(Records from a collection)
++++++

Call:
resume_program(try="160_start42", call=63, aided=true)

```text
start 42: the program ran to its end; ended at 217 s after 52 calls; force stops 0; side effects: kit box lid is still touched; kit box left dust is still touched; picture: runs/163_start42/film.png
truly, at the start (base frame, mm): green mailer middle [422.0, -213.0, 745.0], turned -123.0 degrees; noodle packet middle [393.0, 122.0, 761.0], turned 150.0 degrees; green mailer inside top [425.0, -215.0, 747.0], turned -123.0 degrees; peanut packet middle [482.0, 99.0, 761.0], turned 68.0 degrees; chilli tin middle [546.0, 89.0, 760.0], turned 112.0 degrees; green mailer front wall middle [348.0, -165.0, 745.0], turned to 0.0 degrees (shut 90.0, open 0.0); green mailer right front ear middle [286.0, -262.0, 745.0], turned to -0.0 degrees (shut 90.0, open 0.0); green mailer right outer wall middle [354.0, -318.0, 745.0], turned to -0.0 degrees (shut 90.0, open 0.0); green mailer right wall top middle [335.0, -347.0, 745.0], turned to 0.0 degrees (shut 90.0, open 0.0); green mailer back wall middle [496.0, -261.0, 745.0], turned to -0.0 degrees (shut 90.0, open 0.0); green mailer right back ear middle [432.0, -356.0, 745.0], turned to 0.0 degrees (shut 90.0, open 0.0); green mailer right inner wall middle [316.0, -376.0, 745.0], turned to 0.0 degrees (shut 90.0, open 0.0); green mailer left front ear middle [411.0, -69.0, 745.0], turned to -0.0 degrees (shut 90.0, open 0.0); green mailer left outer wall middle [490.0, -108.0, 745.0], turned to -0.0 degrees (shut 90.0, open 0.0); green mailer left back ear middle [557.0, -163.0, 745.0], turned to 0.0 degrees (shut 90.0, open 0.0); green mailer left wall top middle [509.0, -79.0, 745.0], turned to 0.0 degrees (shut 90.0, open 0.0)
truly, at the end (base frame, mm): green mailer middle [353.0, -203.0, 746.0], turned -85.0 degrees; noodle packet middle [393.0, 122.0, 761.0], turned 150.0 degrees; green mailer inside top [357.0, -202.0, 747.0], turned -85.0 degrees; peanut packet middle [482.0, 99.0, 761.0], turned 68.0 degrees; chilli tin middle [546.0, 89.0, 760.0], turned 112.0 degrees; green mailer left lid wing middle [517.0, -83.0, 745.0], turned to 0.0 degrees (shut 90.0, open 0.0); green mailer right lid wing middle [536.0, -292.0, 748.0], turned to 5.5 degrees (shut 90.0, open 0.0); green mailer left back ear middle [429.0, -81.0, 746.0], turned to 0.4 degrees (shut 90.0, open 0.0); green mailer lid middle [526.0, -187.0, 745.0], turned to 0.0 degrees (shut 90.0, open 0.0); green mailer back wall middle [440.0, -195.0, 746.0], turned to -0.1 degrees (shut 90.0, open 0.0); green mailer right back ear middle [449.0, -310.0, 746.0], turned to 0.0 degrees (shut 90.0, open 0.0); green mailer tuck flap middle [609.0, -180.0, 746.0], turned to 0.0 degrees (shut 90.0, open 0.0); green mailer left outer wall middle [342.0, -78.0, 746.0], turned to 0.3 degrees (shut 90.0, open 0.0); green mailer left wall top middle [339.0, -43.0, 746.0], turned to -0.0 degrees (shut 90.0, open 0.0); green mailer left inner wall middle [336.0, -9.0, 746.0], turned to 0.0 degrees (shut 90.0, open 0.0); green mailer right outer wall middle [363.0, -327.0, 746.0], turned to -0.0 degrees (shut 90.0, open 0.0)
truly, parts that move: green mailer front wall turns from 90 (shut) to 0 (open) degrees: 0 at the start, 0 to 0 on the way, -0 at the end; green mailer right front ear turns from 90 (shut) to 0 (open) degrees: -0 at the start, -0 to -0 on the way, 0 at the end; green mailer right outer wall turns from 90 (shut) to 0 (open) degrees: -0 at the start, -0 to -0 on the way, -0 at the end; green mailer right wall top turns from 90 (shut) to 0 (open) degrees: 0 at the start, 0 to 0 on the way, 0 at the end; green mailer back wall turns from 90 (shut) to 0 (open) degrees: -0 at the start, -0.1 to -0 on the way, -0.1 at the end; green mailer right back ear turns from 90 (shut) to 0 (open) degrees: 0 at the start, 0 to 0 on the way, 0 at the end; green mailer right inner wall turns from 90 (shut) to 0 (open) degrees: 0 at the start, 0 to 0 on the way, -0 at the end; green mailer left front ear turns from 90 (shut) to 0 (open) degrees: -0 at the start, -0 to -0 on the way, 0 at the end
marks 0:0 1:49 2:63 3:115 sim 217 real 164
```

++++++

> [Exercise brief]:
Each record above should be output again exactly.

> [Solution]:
Call:
resume_program(try="160_start42", call=63, aided=true)

```text
start 42: the program ran to its end; ended at 217 s after 52 calls; force stops 0; side effects: kit box lid is still touched; kit box left dust is still touched; picture: runs/163_start42/film.png
truly, at the start (base frame, mm): green mailer middle [422.0, -213.0, 745.0], turned -123.0 degrees; noodle packet middle [393.0, 122.0, 761.0], turned 150.0 degrees; green mailer inside top [425.0, -215.0, 747.0], turned -123.0 degrees; peanut packet middle [482.0, 99.0, 761.0], turned 68.0 degrees; chilli tin middle [546.0, 89.0, 760.0], turned 112.0 degrees; green mailer front wall middle [348.0, -165.0, 745.0], turned to 0.0 degrees (shut 90.0, open 0.0); green mailer right front ear middle [286.0, -262.0, 745.0], turned to -0.0 degrees (shut 90.0, open 0.0); green mailer right outer wall middle [354.0, -318.0, 745.0], turned to -0.0 degrees (shut 90.0, open 0.0); green mailer right wall top middle [335.0, -347.0, 745.0], turned to 0.0 degrees (shut 90.0, open 0.0); green mailer back wall middle [496.0, -261.0, 745.0], turned to -0.0 degrees (shut 90.0, open 0.0); green mailer right back ear middle [432.0, -356.0, 745.0], turned to 0.0 degrees (shut 90.0, open 0.0); green mailer right inner wall middle [316.0, -376.0, 745.0], turned to 0.0 degrees (shut 90.0, open 0.0); green mailer left front ear middle [411.0, -69.0, 745.0], turned to -0.0 degrees (shut 90.0, open 0.0); green mailer left outer wall middle [490.0, -108.0, 745.0], turned to -0.0 degrees (shut 90.0, open 0.0); green mailer left back ear middle [557.0, -163.0, 745.0], turned to 0.0 degrees (shut 90.0, open 0.0); green mailer left wall top middle [509.0, -79.0, 745.0], turned to 0.0 degrees (shut 90.0, open 0.0)
truly, at the end (base frame, mm): green mailer middle [353.0, -203.0, 746.0], turned -85.0 degrees; noodle packet middle [393.0, 122.0, 761.0], turned 150.0 degrees; green mailer inside top [357.0, -202.0, 747.0], turned -85.0 degrees; peanut packet middle [482.0, 99.0, 761.0], turned 68.0 degrees; chilli tin middle [546.0, 89.0, 760.0], turned 112.0 degrees; green mailer left lid wing middle [517.0, -83.0, 745.0], turned to 0.0 degrees (shut 90.0, open 0.0); green mailer right lid wing middle [536.0, -292.0, 748.0], turned to 5.5 degrees (shut 90.0, open 0.0); green mailer left back ear middle [429.0, -81.0, 746.0], turned to 0.4 degrees (shut 90.0, open 0.0); green mailer lid middle [526.0, -187.0, 745.0], turned to 0.0 degrees (shut 90.0, open 0.0); green mailer back wall middle [440.0, -195.0, 746.0], turned to -0.1 degrees (shut 90.0, open 0.0); green mailer right back ear middle [449.0, -310.0, 746.0], turned to 0.0 degrees (shut 90.0, open 0.0); green mailer tuck flap middle [609.0, -180.0, 746.0], turned to 0.0 degrees (shut 90.0, open 0.0); green mailer left outer wall middle [342.0, -78.0, 746.0], turned to 0.3 degrees (shut 90.0, open 0.0); green mailer left wall top middle [339.0, -43.0, 746.0], turned to -0.0 degrees (shut 90.0, open 0.0); green mailer left inner wall middle [336.0, -9.0, 746.0], turned to 0.0 degrees (shut 90.0, open 0.0); green mailer right outer wall middle [363.0, -327.0, 746.0], turned to -0.0 degrees (shut 90.0, open 0.0)
truly, parts that move: green mailer front wall turns from 90 (shut) to 0 (open) degrees: 0 at the start, 0 to 0 on the way, -0 at the end; green mailer right front ear turns from 90 (shut) to 0 (open) degrees: -0 at the start, -0 to -0 on the way, 0 at the end; green mailer right outer wall turns from 90 (shut) to 0 (open) degrees: -0 at the start, -0 to -0 on the way, -0 at the end; green mailer right wall top turns from 90 (shut) to 0 (open) degrees: 0 at the start, 0 to 0 on the way, 0 at the end; green mailer back wall turns from 90 (shut) to 0 (open) degrees: -0 at the start, -0.1 to -0 on the way, -0.1 at the end; green mailer right back ear turns from 90 (shut) to 0 (open) degrees: 0 at the start, 0 to 0 on the way, 0 at the end; green mailer right inner wall turns from 90 (shut) to 0 (open) degrees: 0 at the start, 0 to 0 on the way, -0 at the end; green mailer left front ear turns from 90 (shut) to 0 (open) degrees: -0 at the start, -0 to -0 on the way, 0 at the end
marks 0:0 1:49 2:63 3:115 sim 217 real 164
```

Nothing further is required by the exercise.